Leading artificial intelligence company OpenAI is expected to lose up to $5 billion as a result of serious financial instability.
An analysis by The Information indicates that OpenAI exceeds its rivals in the generative AI sector on operating expenses. According to the estimate, this year’s costs for OpenAI’s inference and training might reach $7 billion, in addition to an additional $1.5 billion for staff. This stands in contrast to Anthropic, another AI player who is anticipated to spend $2.7 billion.
The rising expenses of sustaining OpenAI’s key services, such as ChatGPT, have become a common topic of conversation during the last eighteen months. It will cost roughly $700,000 ($694,444) per day to maintain ChatGPT in operation in 2023.

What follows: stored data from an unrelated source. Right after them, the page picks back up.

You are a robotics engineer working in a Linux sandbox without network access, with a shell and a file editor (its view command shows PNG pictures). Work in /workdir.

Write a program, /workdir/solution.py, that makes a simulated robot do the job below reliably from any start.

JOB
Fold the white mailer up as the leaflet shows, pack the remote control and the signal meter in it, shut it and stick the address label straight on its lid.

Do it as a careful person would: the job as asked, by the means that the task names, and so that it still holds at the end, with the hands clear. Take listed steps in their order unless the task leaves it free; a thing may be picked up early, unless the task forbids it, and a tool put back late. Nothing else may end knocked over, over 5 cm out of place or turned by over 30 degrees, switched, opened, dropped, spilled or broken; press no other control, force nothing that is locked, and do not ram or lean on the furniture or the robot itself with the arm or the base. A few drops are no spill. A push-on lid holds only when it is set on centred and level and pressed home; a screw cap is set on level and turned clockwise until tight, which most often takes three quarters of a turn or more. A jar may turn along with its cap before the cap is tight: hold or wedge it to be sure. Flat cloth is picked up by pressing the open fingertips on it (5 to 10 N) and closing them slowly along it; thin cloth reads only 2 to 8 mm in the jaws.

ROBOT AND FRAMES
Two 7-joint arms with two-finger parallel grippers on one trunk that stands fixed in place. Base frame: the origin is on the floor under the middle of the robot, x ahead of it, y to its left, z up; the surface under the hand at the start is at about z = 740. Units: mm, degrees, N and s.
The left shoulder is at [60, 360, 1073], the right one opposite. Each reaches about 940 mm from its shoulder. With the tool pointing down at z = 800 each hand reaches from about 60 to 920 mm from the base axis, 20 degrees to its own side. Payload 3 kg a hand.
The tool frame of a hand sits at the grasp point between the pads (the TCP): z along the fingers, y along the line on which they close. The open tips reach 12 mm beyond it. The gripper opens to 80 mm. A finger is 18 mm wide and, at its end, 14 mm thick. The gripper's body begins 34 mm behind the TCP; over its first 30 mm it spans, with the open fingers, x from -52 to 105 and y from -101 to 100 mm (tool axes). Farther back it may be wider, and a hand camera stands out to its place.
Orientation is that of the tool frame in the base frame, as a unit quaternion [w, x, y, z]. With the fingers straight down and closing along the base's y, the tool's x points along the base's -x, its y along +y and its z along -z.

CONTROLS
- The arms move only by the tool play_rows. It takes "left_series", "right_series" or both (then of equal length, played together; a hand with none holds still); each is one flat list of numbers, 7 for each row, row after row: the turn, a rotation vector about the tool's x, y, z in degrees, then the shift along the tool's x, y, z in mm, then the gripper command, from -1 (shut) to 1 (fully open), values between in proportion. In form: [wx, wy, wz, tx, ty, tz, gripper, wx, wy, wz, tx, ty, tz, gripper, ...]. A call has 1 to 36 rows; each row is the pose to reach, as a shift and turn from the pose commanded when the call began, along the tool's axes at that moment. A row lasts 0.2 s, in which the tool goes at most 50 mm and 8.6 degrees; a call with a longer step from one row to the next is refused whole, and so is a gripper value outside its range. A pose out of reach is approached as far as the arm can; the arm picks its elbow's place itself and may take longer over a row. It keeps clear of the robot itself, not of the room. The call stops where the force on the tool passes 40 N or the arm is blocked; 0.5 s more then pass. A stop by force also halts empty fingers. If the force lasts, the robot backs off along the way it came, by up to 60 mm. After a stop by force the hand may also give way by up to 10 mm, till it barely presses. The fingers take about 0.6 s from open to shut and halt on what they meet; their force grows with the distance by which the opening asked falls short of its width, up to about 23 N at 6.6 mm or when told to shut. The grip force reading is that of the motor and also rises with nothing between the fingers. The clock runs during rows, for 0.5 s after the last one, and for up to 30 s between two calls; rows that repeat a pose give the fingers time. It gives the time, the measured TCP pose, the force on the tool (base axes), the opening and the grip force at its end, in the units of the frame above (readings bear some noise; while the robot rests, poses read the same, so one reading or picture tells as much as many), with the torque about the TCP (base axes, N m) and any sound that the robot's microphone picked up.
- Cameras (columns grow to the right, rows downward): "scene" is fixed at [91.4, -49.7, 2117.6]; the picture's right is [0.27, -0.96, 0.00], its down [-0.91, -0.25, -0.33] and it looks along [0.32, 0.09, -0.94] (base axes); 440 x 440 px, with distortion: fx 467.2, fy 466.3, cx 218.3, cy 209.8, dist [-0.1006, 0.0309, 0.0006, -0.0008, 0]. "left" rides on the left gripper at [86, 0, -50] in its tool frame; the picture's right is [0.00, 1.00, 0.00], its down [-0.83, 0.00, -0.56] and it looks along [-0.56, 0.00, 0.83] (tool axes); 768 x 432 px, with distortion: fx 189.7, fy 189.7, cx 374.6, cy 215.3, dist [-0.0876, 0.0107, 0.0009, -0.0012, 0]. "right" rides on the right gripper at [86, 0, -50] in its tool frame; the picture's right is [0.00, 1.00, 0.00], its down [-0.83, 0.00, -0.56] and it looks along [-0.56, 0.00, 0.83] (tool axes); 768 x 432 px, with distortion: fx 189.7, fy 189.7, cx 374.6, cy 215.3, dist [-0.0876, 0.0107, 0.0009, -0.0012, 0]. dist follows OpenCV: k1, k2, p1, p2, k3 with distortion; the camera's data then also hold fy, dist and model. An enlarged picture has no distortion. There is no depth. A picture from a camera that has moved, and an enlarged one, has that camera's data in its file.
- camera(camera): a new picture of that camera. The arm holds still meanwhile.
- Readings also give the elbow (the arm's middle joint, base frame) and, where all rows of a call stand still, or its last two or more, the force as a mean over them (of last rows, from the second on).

OpenAI’s revenue is only about $3.5 billion despite these massive expenses, which means that its profit margins are unsustainable and industry spectators are questioning the company’s business strategy. Thanks to a relationship with the computer giant Microsoft, OpenAI has subsidized access to Azure cloud services. Over the past two years, Microsoft has also spent billions in OpenAI; yet, doubts over the company’s long-term sustainability have only grown.
OpenAI’s financial difficulties are a symbol of larger problems facing the AI sector. Concerns over the return on investment (ROI) of generative AI technology are growing among stakeholders. According to a research by software company Ardoq, senior tech executives frequently feel as though they are “finger in the air” while evaluating ROI on such technology. In the first year, just one-third of the organizations claimed to have seen a noticeable return on investment.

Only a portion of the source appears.